No, you can't snap out of it, or suck it up but sometimes you can Blog It Out! When in doubt, leave it in draft.

Laggin said...

My personal experience with The Void was situational...not chronic...but it's awful. Like your own personal black cloud.

And it saddens me to no end to see it erupting in Eldest.

As Rowan says, blog it out. That's what's great about these virtual friendships, we are here, with little judgment and much support.

Here's to blue skies.

oneheavenlyheart said...

What's so funny when we get in our head is that we suddenly think we know what everyone else is thinking.

I think, I can't let them see me cry, they'll think I'm weak. I can't let them see me be unsure, they'll think I'm stupid. I can't let them know I"m in a funk, they'll think... or know... or figure out... or whatever.

Funny part is - whether you brave the ridicule and admit it or someone roots it out of you, what normally happens is they relate... THEY UNDERSTAND!

Anyone who is even moderately aware of themselves and their life will most likely admit that WE ALL have demons we struggle with, character flaws, genetic predispositions, or just a plain messed up life story.

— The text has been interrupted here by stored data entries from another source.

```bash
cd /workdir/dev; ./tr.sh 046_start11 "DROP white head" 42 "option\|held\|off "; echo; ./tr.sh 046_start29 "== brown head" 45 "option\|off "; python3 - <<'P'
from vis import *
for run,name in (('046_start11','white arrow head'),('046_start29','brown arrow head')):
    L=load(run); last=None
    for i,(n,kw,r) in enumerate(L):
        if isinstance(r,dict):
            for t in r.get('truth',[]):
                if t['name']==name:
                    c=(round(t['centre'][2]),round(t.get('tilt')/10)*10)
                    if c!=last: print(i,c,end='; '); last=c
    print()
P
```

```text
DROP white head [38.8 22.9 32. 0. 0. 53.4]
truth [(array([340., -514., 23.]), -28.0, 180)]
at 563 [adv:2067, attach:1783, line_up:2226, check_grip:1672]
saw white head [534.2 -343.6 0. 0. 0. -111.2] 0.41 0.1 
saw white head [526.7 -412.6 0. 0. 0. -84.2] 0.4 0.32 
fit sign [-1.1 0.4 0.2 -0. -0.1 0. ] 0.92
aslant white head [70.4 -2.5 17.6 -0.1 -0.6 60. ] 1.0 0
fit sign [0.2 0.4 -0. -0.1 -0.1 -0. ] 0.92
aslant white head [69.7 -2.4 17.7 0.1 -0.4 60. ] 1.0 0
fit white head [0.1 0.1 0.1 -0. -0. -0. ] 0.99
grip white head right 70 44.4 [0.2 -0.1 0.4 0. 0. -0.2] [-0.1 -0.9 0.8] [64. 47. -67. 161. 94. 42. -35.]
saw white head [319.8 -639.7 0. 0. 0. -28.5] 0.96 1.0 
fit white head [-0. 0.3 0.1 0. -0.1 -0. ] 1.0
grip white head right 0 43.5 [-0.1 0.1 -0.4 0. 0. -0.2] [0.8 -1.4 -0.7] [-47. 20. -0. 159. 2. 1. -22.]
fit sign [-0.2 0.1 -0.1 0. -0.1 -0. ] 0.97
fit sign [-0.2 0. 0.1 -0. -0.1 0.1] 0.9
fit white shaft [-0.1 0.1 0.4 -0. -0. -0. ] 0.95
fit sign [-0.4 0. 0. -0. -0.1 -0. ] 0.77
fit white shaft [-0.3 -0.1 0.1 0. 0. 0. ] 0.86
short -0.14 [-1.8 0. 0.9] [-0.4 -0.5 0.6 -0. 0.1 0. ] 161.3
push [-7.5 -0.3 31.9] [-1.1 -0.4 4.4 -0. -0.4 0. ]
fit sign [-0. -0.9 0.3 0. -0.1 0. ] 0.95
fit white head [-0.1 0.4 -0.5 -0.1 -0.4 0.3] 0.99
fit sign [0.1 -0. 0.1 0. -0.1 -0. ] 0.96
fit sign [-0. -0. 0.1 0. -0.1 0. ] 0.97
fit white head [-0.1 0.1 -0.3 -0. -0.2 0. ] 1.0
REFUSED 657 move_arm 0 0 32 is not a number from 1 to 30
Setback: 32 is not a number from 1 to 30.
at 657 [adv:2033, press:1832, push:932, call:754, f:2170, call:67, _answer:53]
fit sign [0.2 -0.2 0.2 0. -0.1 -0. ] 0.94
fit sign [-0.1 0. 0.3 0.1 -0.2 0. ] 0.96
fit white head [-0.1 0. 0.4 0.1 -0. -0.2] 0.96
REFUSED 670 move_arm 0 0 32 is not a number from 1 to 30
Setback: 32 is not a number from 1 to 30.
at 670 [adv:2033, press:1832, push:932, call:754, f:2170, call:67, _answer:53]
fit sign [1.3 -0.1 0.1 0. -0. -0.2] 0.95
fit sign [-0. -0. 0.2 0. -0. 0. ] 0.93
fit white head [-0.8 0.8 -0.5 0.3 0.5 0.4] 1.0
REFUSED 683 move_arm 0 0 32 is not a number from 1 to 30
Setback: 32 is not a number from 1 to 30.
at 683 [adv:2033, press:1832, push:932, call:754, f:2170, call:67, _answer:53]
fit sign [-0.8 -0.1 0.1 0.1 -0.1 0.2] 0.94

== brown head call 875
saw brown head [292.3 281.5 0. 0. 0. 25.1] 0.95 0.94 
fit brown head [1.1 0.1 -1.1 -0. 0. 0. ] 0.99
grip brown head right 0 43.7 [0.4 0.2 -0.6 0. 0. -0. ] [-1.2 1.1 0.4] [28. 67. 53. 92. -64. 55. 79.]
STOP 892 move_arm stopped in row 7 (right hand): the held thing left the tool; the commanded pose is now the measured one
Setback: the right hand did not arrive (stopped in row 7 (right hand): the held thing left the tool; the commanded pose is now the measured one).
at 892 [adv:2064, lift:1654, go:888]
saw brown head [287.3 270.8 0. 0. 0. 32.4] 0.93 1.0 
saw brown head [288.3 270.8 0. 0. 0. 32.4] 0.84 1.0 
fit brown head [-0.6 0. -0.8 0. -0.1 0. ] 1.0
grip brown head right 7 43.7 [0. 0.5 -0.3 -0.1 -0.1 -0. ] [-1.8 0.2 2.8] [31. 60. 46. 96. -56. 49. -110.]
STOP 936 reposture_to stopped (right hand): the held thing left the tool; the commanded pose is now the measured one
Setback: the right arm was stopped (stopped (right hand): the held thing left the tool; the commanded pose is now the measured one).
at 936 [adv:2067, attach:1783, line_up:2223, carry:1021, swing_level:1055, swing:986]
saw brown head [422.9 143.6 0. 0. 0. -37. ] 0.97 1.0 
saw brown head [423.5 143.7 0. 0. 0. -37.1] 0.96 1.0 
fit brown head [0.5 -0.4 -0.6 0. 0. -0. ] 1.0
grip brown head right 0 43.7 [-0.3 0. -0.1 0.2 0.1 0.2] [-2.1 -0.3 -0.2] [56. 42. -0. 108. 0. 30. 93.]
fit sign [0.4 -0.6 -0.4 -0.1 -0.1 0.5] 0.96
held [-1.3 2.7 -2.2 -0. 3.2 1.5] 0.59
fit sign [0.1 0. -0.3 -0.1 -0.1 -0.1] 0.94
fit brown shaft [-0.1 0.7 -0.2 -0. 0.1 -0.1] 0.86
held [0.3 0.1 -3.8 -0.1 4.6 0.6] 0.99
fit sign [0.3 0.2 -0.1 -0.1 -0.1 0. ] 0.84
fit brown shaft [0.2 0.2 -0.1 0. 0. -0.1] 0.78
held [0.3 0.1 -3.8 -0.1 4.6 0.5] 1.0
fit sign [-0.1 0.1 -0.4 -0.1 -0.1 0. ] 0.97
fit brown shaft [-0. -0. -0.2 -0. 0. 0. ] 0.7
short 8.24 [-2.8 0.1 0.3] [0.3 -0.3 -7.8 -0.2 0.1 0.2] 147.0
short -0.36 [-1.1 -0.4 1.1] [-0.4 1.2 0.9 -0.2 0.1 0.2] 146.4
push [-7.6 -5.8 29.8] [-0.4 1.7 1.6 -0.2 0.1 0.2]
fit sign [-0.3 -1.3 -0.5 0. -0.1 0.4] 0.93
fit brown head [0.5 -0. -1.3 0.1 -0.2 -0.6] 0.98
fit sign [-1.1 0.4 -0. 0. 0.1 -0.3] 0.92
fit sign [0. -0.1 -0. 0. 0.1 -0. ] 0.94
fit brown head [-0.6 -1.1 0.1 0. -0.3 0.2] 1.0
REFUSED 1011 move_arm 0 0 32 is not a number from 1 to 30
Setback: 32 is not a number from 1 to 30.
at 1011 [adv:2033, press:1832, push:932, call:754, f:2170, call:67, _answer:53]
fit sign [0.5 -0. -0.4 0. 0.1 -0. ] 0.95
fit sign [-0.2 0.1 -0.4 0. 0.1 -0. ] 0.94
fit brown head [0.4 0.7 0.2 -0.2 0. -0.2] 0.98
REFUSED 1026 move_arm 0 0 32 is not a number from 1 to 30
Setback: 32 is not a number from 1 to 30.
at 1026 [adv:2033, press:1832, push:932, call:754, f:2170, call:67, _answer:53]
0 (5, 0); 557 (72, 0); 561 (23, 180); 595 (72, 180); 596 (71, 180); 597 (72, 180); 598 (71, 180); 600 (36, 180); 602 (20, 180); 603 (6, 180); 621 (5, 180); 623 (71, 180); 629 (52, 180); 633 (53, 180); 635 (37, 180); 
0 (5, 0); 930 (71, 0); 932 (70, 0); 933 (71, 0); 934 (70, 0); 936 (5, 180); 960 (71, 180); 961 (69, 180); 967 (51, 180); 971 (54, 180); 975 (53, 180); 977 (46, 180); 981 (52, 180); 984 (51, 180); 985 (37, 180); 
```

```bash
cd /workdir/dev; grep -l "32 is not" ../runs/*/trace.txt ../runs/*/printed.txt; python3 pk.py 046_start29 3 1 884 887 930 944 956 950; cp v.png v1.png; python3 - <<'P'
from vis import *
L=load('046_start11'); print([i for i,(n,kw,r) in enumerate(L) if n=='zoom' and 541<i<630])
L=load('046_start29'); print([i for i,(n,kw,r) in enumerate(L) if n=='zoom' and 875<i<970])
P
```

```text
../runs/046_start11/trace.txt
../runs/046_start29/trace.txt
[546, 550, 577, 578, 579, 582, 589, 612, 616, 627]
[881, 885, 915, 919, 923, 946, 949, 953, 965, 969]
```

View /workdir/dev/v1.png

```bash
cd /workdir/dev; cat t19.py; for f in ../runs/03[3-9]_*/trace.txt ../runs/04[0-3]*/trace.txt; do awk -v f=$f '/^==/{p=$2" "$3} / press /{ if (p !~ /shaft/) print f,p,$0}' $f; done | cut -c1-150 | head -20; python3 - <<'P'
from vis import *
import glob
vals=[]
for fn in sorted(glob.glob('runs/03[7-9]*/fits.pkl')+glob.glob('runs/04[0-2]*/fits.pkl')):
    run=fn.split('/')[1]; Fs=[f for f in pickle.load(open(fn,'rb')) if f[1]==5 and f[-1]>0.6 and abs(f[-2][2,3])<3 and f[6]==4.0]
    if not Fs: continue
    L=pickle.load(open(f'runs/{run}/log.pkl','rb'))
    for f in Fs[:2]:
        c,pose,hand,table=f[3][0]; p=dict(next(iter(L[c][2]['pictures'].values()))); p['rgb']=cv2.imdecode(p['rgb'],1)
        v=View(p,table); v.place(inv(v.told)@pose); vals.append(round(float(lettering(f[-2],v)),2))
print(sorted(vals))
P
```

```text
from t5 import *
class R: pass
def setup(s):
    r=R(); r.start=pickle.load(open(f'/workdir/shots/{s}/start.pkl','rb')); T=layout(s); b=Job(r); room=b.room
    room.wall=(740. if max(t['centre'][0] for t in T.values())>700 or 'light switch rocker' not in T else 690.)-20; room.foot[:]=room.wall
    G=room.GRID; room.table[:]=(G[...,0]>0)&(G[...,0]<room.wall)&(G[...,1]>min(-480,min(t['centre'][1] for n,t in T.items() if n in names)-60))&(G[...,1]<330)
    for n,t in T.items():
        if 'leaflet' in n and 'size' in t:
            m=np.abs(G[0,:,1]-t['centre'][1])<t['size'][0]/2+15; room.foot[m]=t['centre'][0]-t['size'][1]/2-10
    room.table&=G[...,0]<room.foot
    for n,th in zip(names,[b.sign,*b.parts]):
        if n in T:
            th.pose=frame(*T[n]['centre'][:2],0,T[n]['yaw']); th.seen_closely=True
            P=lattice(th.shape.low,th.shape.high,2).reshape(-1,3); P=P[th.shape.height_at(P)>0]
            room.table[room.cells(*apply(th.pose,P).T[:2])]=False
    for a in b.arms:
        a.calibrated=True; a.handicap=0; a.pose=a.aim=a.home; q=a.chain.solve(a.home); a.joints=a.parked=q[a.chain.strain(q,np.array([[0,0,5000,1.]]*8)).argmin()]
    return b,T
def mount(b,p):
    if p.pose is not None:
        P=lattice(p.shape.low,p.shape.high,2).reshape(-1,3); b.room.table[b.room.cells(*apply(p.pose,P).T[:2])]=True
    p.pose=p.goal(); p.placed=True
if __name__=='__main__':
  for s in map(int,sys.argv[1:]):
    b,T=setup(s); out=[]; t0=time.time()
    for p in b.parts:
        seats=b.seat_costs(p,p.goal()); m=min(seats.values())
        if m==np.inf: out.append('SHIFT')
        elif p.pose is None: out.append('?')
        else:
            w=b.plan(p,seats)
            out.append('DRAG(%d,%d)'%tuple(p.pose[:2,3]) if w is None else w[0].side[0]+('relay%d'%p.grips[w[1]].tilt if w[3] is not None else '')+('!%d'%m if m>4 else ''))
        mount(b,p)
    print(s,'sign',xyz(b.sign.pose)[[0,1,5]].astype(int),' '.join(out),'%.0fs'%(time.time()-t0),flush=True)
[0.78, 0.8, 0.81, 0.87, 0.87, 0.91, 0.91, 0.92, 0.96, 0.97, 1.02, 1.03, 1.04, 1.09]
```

I find the virtual world to be exceptionally cathartic - just a straight outpouring of my soul to the universe. Then I feel like it's off my shoulders and I can move on.

Thanks for sharing :)

Ms Picket To You said...

sometimes i think just saying it OUT LOUD helps. the whole thing is such a pit of isolation that having the balls and the energy to write it -- probably the best thing you could do. good for all the rest of us too who might need to know we're not alone.

Jamie said...

I, too, have the funk (that sounds sort of nasty, huh?)
Anyway, I have those times when it takes every bit of everything I have to just be. I can still find joy in things and I know how lucky I am for what I have BUT it's like living in a fog and I often wonder how wonderful life would be if the fog was lifted.

Carolyn...Online said...

My funk involves crawling into my head and living there quietly while lying in bed and reading. I'm very unpleasant to be around when I'm living in my head. I think the best thing you can do is just know that you do it - it makes it easier to make yourself get up, shower, put the book down, fake the happy until the happy comes back.

rowan said...

Time for you to show yourself again. Surely something happened this week for you to report...

Laggin said...

Dude. You are worrying me.

anymommy said...

That sucks. Sometimes being a little vulnerable can really help. Hope it helped you. I'm sorry you're having a rough time and that it cycles for you. I'm so glad your family is there to break through the haze for you.

PS I know a little something about pepsi addiction. Yuck.